Sumit closes the discussion by reiterating the immense growth potential that Indonesia offers in the life insurance sector. “A vast country that is home to a huge and rapidly growing, hardworking and well-educated population that is driving GDP growth and gradually becoming more and more digitally and financially aware and savvy all translates to an incredibly opportunity,” he says. “We have the building blocks in place and together with PFI see great potential. These are exciting years ahead.”
Getting Personal
Sumit comes from Hazaribagh in the eastern part of India, and later studied at secondary school in Delhi, before attending Delhi University, where he graduated in Business Management, and then completed his MBA at the Indian Institute of Management at Indore.
Amongst high points in his career, he says that working in rapid growth organisations had been immensely challenging and interesting. He highlights his 12 years in India at HDFC Bank from 2000, when the bank was just entering the banking market. “I went through multiple roles there, right from branch banking to retail lending to wealth management roles, and had the opportunity to see the bank grow from a small network to one of the largest networks in the country and becoming one of the most valued banks by market cap in India,” he reports. “It was a fantastic journey of a great organisation being built from the ground up.”
After that he took the challenge of doing a similar thing with another bank and financial entity in Vietnam where Techcombank was one of the corporate banks trying to build into retail and HSBC had invested into it. “I joined there to help set up some of their premier banking, high net worth banking, insurance distribution business, and did that for three years,” he recalls. “Now, of course, Techcombank is listed and one of the top banks by market value in Vietnam.
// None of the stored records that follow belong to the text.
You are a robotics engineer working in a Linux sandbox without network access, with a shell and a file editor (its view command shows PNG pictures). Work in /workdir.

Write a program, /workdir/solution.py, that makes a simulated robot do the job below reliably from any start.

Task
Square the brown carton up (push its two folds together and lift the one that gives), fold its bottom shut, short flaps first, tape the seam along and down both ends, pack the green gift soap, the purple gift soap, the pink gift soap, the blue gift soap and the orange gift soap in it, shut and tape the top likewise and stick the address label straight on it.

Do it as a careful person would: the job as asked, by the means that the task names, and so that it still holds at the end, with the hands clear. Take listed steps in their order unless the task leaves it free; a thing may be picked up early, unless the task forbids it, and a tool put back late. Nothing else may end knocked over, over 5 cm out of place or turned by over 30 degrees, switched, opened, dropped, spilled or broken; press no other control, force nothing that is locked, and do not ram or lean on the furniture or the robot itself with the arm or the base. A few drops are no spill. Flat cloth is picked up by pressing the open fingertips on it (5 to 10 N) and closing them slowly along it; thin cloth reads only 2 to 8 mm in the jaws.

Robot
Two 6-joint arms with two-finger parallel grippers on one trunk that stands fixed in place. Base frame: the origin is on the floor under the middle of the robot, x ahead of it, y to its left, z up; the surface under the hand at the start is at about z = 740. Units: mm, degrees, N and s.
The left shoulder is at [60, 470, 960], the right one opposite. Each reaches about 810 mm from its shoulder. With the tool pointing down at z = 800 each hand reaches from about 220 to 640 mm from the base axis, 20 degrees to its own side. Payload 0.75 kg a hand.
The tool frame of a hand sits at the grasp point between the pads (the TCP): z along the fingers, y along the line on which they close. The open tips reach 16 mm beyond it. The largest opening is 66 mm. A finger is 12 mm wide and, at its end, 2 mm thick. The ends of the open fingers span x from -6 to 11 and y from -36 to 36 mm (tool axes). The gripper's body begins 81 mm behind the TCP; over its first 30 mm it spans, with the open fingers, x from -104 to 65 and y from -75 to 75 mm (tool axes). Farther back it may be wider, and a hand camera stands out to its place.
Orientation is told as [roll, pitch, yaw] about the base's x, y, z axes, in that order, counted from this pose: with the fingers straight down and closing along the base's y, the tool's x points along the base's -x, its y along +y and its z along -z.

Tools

I then moved into insurance directly, working with Generali in Thailand, and now PFI Mega Life in Indonesia. Each of these opportunities in Vietnam, Thailand and Indonesia have been high growth situations, and have been incredibly valuable from an experience perspective.”
Sumit is married and the couple has one son of 12 years old. Spare time might see him practising yoga, as he has done for the past twenty plus years. He is also sufficiently fit to compete in triathlons, and before the pandemic, completed his first Ironman competition in Sri Lanka. “I keep fit with running, swimming and cycling, finding time whenever possible,” he reports. “In less restrictive times, we also enjoy travelling, and it has been great to get to known Vietnam, Thailand and now Indonesia, and the incredible sights, sounds and foods around these incredible countries.